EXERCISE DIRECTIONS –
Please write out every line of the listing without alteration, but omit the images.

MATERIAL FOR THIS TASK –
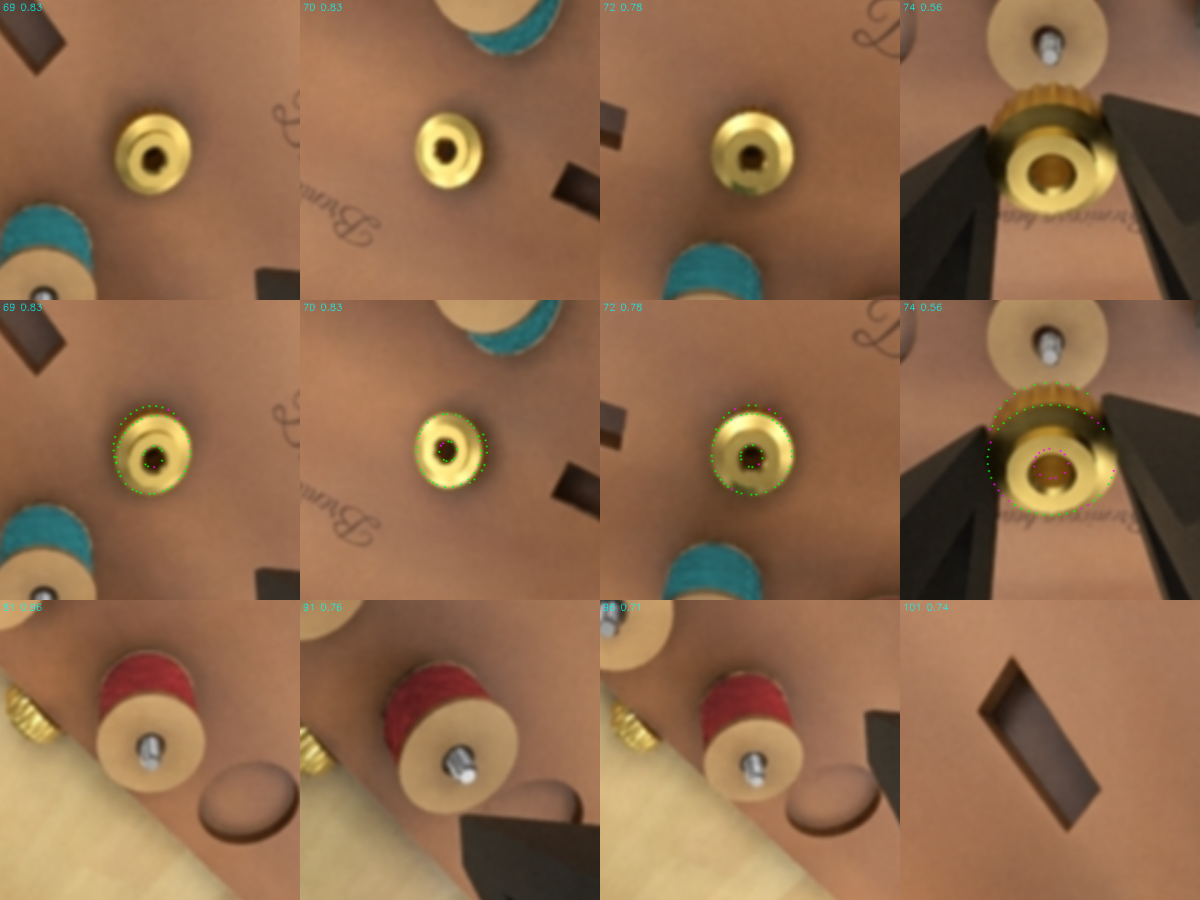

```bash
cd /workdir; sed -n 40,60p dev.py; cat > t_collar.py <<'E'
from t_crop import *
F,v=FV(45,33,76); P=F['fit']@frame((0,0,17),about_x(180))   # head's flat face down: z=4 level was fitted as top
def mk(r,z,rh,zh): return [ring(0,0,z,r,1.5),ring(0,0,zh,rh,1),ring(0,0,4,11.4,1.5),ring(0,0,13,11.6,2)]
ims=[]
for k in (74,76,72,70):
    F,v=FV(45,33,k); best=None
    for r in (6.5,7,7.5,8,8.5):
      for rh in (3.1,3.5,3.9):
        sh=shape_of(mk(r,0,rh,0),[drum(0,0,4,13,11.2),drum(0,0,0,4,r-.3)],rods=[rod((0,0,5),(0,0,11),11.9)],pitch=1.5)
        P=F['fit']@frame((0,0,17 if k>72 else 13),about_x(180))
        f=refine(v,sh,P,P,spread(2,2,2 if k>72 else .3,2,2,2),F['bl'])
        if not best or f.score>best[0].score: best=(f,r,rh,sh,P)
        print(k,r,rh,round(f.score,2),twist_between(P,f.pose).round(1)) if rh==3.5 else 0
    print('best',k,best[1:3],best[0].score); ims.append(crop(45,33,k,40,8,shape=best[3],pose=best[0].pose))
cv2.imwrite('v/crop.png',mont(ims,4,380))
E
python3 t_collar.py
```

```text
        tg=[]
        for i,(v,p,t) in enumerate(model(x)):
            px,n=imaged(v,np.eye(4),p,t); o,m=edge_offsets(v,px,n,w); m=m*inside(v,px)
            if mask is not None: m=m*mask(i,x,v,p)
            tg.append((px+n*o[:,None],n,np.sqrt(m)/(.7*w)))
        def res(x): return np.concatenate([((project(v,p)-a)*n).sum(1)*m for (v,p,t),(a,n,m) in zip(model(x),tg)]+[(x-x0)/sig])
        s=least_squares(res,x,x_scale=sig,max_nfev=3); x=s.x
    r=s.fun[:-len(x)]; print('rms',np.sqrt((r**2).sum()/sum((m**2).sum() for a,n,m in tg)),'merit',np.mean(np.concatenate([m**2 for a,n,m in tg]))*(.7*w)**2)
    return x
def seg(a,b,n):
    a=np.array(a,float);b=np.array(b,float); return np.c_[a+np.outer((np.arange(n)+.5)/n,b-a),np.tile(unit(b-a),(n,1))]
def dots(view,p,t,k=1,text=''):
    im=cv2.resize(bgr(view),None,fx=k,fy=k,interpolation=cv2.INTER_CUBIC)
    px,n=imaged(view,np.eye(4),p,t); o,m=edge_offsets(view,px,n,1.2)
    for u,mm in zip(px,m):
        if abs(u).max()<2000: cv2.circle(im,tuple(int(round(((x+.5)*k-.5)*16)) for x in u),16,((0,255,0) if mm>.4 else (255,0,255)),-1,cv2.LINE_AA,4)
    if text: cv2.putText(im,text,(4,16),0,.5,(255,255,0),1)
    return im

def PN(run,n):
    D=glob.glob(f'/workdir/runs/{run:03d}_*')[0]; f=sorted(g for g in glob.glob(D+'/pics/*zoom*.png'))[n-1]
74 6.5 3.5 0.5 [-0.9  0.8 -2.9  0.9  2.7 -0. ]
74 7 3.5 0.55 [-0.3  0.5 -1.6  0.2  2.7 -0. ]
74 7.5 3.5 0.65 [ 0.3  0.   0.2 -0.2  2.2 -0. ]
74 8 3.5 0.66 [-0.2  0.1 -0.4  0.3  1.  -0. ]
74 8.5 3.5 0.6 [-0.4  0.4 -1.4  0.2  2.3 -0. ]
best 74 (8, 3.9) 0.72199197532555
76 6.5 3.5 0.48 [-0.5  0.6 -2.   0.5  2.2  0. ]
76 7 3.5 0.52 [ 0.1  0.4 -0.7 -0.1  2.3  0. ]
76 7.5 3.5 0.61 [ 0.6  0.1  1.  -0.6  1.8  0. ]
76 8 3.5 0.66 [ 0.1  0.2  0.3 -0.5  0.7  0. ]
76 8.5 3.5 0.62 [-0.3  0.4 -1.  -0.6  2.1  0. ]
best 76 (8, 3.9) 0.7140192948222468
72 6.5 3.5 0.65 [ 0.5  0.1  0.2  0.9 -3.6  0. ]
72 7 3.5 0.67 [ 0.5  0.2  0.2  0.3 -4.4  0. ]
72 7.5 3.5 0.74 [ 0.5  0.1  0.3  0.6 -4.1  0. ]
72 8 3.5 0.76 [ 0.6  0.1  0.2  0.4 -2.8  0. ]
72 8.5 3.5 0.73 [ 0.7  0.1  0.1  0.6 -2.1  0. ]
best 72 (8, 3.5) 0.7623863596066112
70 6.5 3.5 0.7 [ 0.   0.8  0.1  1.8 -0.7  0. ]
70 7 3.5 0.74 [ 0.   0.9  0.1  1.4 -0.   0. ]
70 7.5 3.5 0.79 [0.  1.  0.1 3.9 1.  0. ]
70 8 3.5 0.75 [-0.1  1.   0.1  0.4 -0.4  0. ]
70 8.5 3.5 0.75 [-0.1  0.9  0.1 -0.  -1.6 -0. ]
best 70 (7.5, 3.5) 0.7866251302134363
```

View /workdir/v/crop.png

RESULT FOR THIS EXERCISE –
```bash
cd /workdir; sed -n 40,60p dev.py; cat > t_collar.py <<'E'
from t_crop import *
F,v=FV(45,33,76); P=F['fit']@frame((0,0,17),about_x(180))   # head's flat face down: z=4 level was fitted as top
def mk(r,z,rh,zh): return [ring(0,0,z,r,1.5),ring(0,0,zh,rh,1),ring(0,0,4,11.4,1.5),ring(0,0,13,11.6,2)]
ims=[]
for k in (74,76,72,70):
    F,v=FV(45,33,k); best=None
    for r in (6.5,7,7.5,8,8.5):
      for rh in (3.1,3.5,3.9):
        sh=shape_of(mk(r,0,rh,0),[drum(0,0,4,13,11.2),drum(0,0,0,4,r-.3)],rods=[rod((0,0,5),(0,0,11),11.9)],pitch=1.5)
        P=F['fit']@frame((0,0,17 if k>72 else 13),about_x(180))
        f=refine(v,sh,P,P,spread(2,2,2 if k>72 else .3,2,2,2),F['bl'])
        if not best or f.score>best[0].score: best=(f,r,rh,sh,P)
        print(k,r,rh,round(f.score,2),twist_between(P,f.pose).round(1)) if rh==3.5 else 0
    print('best',k,best[1:3],best[0].score); ims.append(crop(45,33,k,40,8,shape=best[3],pose=best[0].pose))
cv2.imwrite('v/crop.png',mont(ims,4,380))
E
python3 t_collar.py
```

```text
        tg=[]
        for i,(v,p,t) in enumerate(model(x)):
            px,n=imaged(v,np.eye(4),p,t); o,m=edge_offsets(v,px,n,w); m=m*inside(v,px)
            if mask is not None: m=m*mask(i,x,v,p)
            tg.append((px+n*o[:,None],n,np.sqrt(m)/(.7*w)))
        def res(x): return np.concatenate([((project(v,p)-a)*n).sum(1)*m for (v,p,t),(a,n,m) in zip(model(x),tg)]+[(x-x0)/sig])
        s=least_squares(res,x,x_scale=sig,max_nfev=3); x=s.x
    r=s.fun[:-len(x)]; print('rms',np.sqrt((r**2).sum()/sum((m**2).sum() for a,n,m in tg)),'merit',np.mean(np.concatenate([m**2 for a,n,m in tg]))*(.7*w)**2)
    return x
def seg(a,b,n):
    a=np.array(a,float);b=np.array(b,float); return np.c_[a+np.outer((np.arange(n)+.5)/n,b-a),np.tile(unit(b-a),(n,1))]
def dots(view,p,t,k=1,text=''):
    im=cv2.resize(bgr(view),None,fx=k,fy=k,interpolation=cv2.INTER_CUBIC)
    px,n=imaged(view,np.eye(4),p,t); o,m=edge_offsets(view,px,n,1.2)
    for u,mm in zip(px,m):
        if abs(u).max()<2000: cv2.circle(im,tuple(int(round(((x+.5)*k-.5)*16)) for x in u),16,((0,255,0) if mm>.4 else (255,0,255)),-1,cv2.LINE_AA,4)
    if text: cv2.putText(im,text,(4,16),0,.5,(255,255,0),1)
    return im

def PN(run,n):
    D=glob.glob(f'/workdir/runs/{run:03d}_*')[0]; f=sorted(g for g in glob.glob(D+'/pics/*zoom*.png'))[n-1]
74 6.5 3.5 0.5 [-0.9  0.8 -2.9  0.9  2.7 -0. ]
74 7 3.5 0.55 [-0.3  0.5 -1.6  0.2  2.7 -0. ]
74 7.5 3.5 0.65 [ 0.3  0.   0.2 -0.2  2.2 -0. ]
74 8 3.5 0.66 [-0.2  0.1 -0.4  0.3  1.  -0. ]
74 8.5 3.5 0.6 [-0.4  0.4 -1.4  0.2  2.3 -0. ]
best 74 (8, 3.9) 0.72199197532555
76 6.5 3.5 0.48 [-0.5  0.6 -2.   0.5  2.2  0. ]
76 7 3.5 0.52 [ 0.1  0.4 -0.7 -0.1  2.3  0. ]
76 7.5 3.5 0.61 [ 0.6  0.1  1.  -0.6  1.8  0. ]
76 8 3.5 0.66 [ 0.1  0.2  0.3 -0.5  0.7  0. ]
76 8.5 3.5 0.62 [-0.3  0.4 -1.  -0.6  2.1  0. ]
best 76 (8, 3.9) 0.7140192948222468
72 6.5 3.5 0.65 [ 0.5  0.1  0.2  0.9 -3.6  0. ]
72 7 3.5 0.67 [ 0.5  0.2  0.2  0.3 -4.4  0. ]
72 7.5 3.5 0.74 [ 0.5  0.1  0.3  0.6 -4.1  0. ]
72 8 3.5 0.76 [ 0.6  0.1  0.2  0.4 -2.8  0. ]
72 8.5 3.5 0.73 [ 0.7  0.1  0.1  0.6 -2.1  0. ]
best 72 (8, 3.5) 0.7623863596066112
70 6.5 3.5 0.7 [ 0.   0.8  0.1  1.8 -0.7  0. ]
70 7 3.5 0.74 [ 0.   0.9  0.1  1.4 -0.   0. ]
70 7.5 3.5 0.79 [0.  1.  0.1 3.9 1.  0. ]
70 8 3.5 0.75 [-0.1  1.   0.1  0.4 -0.4  0. ]
70 8.5 3.5 0.75 [-0.1  0.9  0.1 -0.  -1.6 -0. ]
best 70 (7.5, 3.5) 0.7866251302134363
```

View /workdir/v/crop.png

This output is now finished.